Deuteronomy 24

Deuteronomy 24  •  2 min. read  •  grade level: 9
So again in Deuteronomy 24 the question of divorce is treated, where we must say that a certain allowance was made them for the wilfulness of man in this respect. This is no matter of opinion; for our Lord Jesus Christ has ruled in this. Nobody can understand the law aright, or the Scriptures of the Old Testament in general, unless he bear in mind that in it God is dealing with man as such. Consequently, though there is wisdom and goodness and righteousness, it is man in the flesh under trial, and hence it is not yet the perfection of the divine mind displayed. This last is only found when Christ comes. The first Adam is not the Second; and it was with the first man that God was then at work. No part of the law lacks the wisdom of God; but, Christ not being yet revealed, He did not as a fact go beyond man as he then was.

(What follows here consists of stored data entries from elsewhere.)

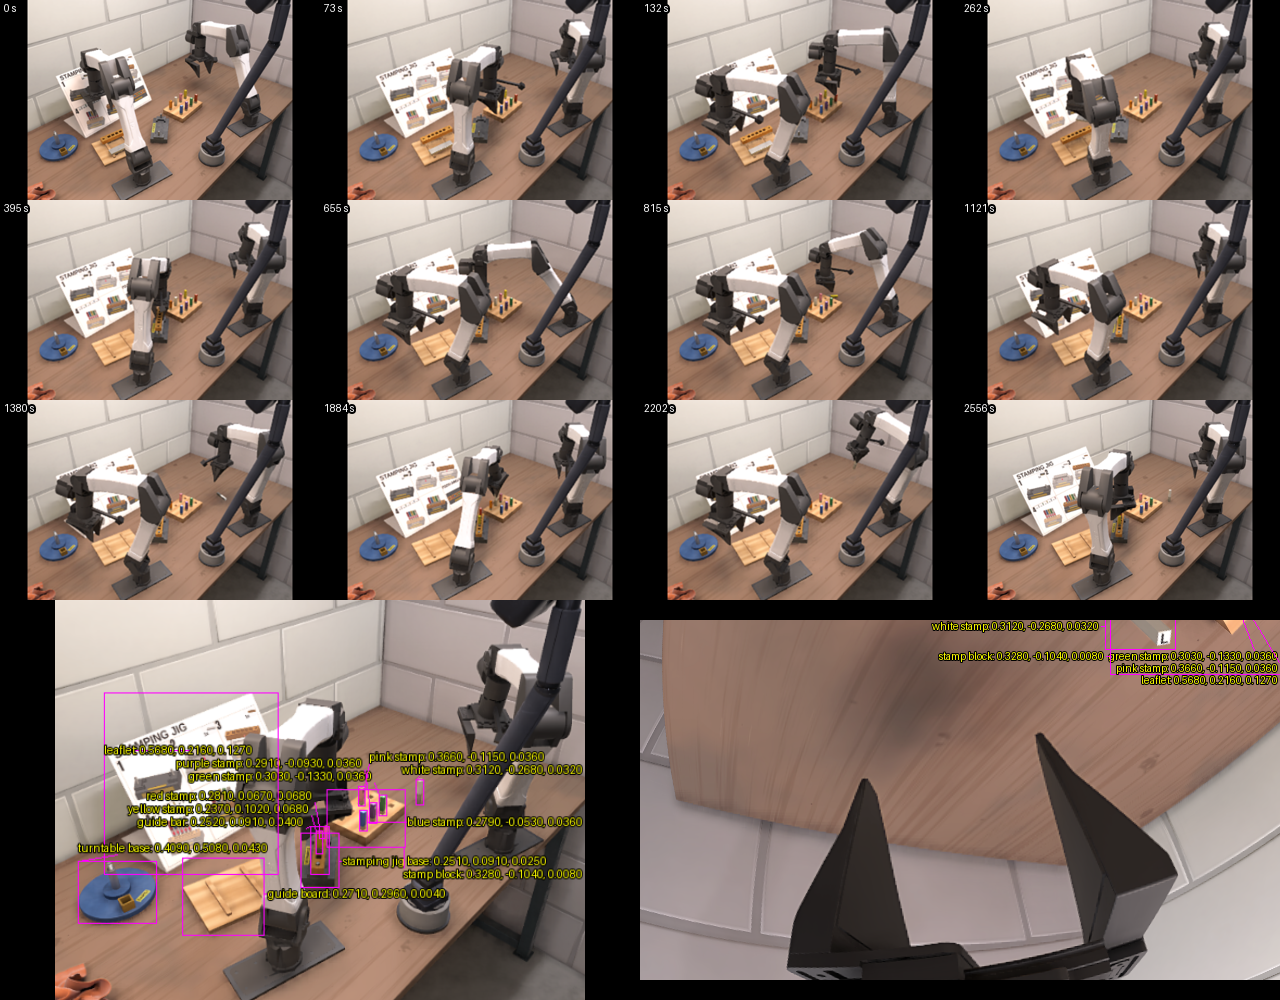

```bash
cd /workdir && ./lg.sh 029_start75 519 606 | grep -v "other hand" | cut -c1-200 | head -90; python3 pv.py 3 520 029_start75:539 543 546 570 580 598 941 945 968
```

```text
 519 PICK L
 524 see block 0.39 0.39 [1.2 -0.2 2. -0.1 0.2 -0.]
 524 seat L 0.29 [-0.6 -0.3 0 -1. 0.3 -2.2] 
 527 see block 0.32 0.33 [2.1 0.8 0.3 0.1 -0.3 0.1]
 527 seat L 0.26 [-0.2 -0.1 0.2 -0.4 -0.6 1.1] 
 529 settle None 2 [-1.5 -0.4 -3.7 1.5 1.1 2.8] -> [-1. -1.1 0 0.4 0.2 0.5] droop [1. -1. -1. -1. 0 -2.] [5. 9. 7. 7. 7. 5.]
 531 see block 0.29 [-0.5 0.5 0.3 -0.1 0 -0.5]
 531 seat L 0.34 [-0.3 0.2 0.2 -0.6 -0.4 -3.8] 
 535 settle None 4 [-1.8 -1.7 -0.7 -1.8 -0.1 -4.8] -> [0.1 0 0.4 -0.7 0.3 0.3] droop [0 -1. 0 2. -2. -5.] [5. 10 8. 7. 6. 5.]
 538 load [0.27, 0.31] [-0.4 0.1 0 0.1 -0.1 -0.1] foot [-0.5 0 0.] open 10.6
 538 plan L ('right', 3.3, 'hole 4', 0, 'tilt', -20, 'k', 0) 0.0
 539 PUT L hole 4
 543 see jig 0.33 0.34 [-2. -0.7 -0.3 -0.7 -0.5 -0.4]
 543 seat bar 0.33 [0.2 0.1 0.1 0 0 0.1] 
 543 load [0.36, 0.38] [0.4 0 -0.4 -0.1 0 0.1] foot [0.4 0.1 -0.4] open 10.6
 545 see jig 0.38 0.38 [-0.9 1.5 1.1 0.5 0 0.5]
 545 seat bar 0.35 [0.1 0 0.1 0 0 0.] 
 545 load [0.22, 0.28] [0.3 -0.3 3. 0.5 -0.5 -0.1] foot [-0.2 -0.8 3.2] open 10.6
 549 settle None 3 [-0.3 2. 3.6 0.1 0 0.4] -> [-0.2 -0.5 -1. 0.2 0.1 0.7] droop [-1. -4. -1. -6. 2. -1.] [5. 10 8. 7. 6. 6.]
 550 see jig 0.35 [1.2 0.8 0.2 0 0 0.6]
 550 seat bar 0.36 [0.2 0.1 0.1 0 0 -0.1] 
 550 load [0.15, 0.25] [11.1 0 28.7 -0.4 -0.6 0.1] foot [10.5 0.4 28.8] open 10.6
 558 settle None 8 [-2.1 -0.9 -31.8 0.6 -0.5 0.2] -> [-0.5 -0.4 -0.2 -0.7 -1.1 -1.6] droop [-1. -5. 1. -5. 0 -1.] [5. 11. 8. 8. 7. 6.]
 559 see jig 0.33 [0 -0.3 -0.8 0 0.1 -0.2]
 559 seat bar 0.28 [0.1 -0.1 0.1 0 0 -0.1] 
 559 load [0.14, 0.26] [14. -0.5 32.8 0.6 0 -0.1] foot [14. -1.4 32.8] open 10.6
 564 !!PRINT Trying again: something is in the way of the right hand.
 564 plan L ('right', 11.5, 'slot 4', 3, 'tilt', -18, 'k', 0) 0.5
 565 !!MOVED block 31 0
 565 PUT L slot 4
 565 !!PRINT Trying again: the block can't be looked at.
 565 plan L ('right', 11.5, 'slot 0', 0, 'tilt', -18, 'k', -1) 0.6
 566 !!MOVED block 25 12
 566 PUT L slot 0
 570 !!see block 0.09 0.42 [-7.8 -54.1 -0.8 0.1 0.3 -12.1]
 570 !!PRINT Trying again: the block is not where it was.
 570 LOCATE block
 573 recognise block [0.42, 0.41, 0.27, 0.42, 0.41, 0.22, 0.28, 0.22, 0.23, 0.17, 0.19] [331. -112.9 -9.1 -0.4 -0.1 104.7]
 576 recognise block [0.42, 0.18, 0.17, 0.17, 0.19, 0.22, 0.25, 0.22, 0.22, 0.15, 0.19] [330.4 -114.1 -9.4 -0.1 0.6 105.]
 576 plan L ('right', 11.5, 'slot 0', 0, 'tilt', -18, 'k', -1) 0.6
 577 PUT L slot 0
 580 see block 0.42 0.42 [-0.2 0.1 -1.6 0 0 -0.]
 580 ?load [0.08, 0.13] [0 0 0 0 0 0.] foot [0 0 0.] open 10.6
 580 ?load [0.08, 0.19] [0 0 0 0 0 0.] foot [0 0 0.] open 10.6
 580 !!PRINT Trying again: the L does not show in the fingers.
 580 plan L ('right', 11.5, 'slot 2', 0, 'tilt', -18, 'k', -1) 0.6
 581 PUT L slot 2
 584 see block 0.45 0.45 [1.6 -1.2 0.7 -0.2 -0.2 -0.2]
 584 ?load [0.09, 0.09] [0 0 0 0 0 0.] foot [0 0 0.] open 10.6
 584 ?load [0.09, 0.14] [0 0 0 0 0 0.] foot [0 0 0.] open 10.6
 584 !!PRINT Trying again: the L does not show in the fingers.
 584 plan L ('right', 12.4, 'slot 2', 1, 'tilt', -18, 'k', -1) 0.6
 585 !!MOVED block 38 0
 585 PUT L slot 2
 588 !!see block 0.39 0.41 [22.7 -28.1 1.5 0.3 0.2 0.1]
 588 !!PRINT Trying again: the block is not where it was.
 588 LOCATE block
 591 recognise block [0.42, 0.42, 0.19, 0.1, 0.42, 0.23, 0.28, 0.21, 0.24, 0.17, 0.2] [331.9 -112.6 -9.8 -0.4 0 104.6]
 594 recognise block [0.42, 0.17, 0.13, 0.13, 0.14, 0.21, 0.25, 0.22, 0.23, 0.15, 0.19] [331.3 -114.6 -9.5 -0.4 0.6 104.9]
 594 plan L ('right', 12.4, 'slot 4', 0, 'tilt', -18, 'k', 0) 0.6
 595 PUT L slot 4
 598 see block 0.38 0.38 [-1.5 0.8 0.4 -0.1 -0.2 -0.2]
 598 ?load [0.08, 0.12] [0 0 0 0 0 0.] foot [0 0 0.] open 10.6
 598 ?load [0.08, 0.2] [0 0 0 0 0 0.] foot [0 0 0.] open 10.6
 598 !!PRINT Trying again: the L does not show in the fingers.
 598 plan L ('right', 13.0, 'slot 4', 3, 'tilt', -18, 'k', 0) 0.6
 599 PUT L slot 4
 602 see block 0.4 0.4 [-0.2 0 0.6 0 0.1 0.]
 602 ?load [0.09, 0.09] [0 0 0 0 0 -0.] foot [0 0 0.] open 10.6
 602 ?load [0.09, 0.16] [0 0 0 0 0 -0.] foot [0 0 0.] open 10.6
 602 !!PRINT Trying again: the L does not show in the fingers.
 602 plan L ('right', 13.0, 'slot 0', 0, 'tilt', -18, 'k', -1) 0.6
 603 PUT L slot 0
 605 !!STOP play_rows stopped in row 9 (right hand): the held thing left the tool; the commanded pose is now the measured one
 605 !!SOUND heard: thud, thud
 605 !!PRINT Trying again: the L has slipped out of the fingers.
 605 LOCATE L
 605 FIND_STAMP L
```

To have brought in what was suitable for the Second man could not have applied to Israel in their then condition.
And God, it seems to me, has distinctly marked this in Scripture even in an outward fashion, inasmuch as He has not been pleased to give us His word even in the same tongue. The standing witness against the folly of confounding the two Testaments finds its rebuke in the patent fact that the Old Testament is in one language, the New Testament in another. So plain a difference on its very face one might have thought it impossible to overlook; but even believers accept shortsightedness in divine things, and just so far as tradition influences them; for people scarcely think about Scripture, and thus they do not know how to apply the clearest and surest facts, as well as God’s words, before all eyes.
But there is much more than the use of different languages – there is the difference between the first man fallen into sin and the Second man who first descended into the lower parts of the earth, and then ascended above the heavens after accomplishing the mighty work of redemption. Assuredly this is all the difference possible, and it is just what reigns between the Old and the New Testament, not in the hearts of saints, but as a state of things. Consequently, the relationship is altogether of another sort. Hence the provisions that were suitable and appropriate, when God had as an object before Him the first man, could not apply to the Second, under whose revelation and redemption we find ourselves. This must be borne in mind if we would judge rightly about these types, or the law in general which made nothing perfect.